Thursday, September 5, 2019

Ode to Teachers Day

Every year Teachers Day pass by and every year I find beautiful messages on Facebook, Social media. Every such message reminds me of my innumerable teachers who shaped my life, thoughts and beliefs. Every year it reminds me of the debt which I could not pay back to any of my teachers! No words can really match their contributions.

This year circumstances are little different. Since last few days I am overburdened with only one thought and that is about the fate of my greatest teacher, my mother. Yes, I realized at this age that she is one of my greatest teachers! She wasn’t highly educated, neither she has got degrees yet, somewhere I felt her role is never the less in shaping my thought process. She was neither a great teacher as compared to my father yet she played a silent role in my subconscious mind. Those who are closer to me know few of my dimensions and one of those include fascination for the martyrs who sacrificed their lives in the British era.

In my early childhood, I used to sit for my studies in the kitchen while my Mom cooked food for us. Probably, I used to complete my tasks too fast to listen to her stories. Most of the time she will narrate various incidents related to Netaji, sometimes Khudiram Bose or Binoy-Badal-Dinesh and even Masterda Surya Sen. She repeated stories of Chittagong armoury raid and valiant tasks done by Pritilata Waddedar. She will also narrate the story of Kanaklata who valiantly raised our flag in a police station. She could even make me aware of the contributions of Bhagat Singh or Chandrashekar Azad. She might not be that elaborate on facts but such repeated stories have indirectly imbibed patriotic feelings at the depth of my heart.  Often she will make me realise how these fighters were tortured and also about the existence of Cellular Jail at Andaman Nicobar.

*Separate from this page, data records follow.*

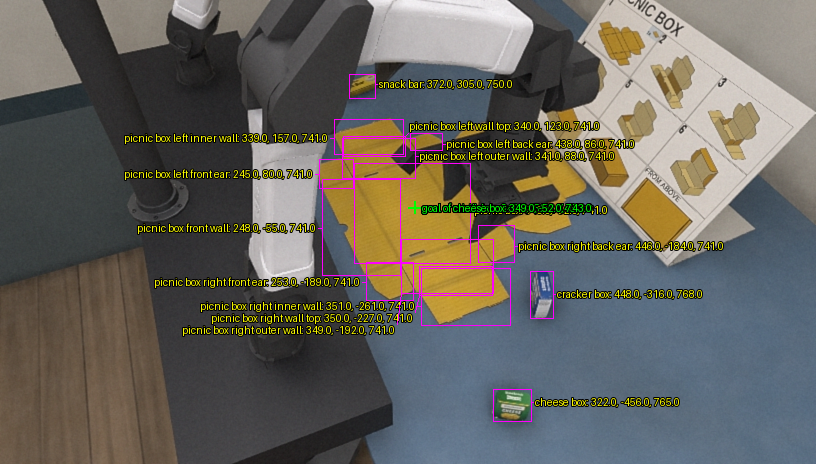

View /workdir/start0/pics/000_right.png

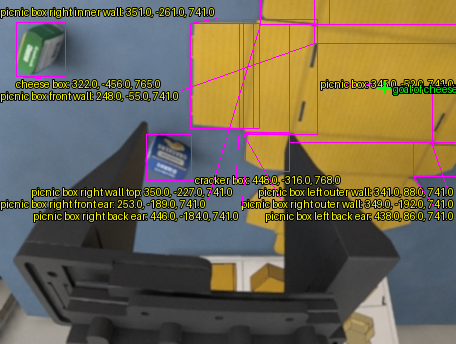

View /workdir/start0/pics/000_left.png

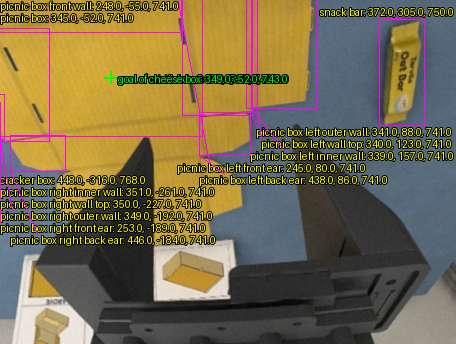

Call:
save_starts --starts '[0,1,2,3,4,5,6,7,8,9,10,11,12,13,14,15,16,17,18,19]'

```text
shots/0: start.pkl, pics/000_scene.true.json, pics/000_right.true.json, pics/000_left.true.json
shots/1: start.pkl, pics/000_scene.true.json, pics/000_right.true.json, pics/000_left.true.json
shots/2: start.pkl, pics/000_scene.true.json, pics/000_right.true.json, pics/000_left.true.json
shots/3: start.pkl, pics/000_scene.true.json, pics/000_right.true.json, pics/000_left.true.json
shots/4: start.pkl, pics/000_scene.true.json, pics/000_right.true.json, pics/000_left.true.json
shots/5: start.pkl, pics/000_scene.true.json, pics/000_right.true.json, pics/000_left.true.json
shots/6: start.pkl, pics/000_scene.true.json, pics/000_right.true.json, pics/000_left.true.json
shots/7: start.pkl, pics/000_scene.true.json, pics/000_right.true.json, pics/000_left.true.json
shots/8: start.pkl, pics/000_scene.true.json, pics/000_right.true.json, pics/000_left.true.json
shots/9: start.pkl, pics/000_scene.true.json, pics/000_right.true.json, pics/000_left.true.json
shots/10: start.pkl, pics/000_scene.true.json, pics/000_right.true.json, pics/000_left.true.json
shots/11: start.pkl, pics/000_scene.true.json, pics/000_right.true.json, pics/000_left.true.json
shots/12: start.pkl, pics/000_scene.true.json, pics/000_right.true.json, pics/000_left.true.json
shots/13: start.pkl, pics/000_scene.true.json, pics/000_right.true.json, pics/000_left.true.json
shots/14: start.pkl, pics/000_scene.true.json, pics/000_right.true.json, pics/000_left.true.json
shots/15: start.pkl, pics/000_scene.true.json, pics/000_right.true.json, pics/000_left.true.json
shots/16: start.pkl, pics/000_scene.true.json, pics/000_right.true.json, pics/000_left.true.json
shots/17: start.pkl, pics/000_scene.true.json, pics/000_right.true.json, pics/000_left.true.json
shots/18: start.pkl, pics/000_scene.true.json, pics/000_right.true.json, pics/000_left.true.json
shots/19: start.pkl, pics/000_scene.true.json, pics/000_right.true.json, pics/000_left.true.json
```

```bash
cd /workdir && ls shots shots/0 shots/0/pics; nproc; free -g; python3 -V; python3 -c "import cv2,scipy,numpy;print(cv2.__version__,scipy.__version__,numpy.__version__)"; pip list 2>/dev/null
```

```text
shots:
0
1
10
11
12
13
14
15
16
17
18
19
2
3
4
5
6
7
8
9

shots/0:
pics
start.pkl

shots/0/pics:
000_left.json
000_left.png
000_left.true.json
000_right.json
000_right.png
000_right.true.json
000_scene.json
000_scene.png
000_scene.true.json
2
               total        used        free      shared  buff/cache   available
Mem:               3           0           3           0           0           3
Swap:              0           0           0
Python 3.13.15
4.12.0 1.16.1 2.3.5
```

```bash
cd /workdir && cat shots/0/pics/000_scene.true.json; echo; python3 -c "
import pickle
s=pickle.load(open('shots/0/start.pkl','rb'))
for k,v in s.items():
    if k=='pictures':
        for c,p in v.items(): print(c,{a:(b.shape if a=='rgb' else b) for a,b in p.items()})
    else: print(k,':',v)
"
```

Apart from these she will also tell me the sorrows caused due to Bengal partition at the time of independence and how lakhs of people left their properties and homes in Bangladesh and came to India. Many could not just stay back realizing the fact that they no more belong to India while many left just to safeguard their daughters and ladies in their families. Most of these families had to start a new life altogether. We all know this and there is no point repeating the words and reminding the black days. Every time she will tell that these martyrs never thought about the division and every time Netaji and Masterda spoke of United India only.

There was a sense of repentance in her mind always about her childhood and her growing up almost as an orphan without her parents most of the time. Their whole family was scattered those days and she had to spend her early childhood with her paternal aunt in an interior village in Tripura. From there she shifted to Assam when their family got partially united before the China war.
Now, she is an old lady in her seventies waiting to be lifted by God (as she says). Although she somehow spent her life without many expectations she is now facing the greatest crisis of her life. She has lost her identity, she has not been counted as an Indian in the recent development in Assam. 
On this Teachers Day, I decided to write on my life’s teacher who gave me the sense of patriotism (whatever little I possess), who made me realise the contributions of innumerable martyrs for the freedom of our country has now questionable future.  

Who knows she might be having sleepless nights counting unknown consequences in the coming days! Yet I am learning from her, how brave one should be to face the reality of this unknown life.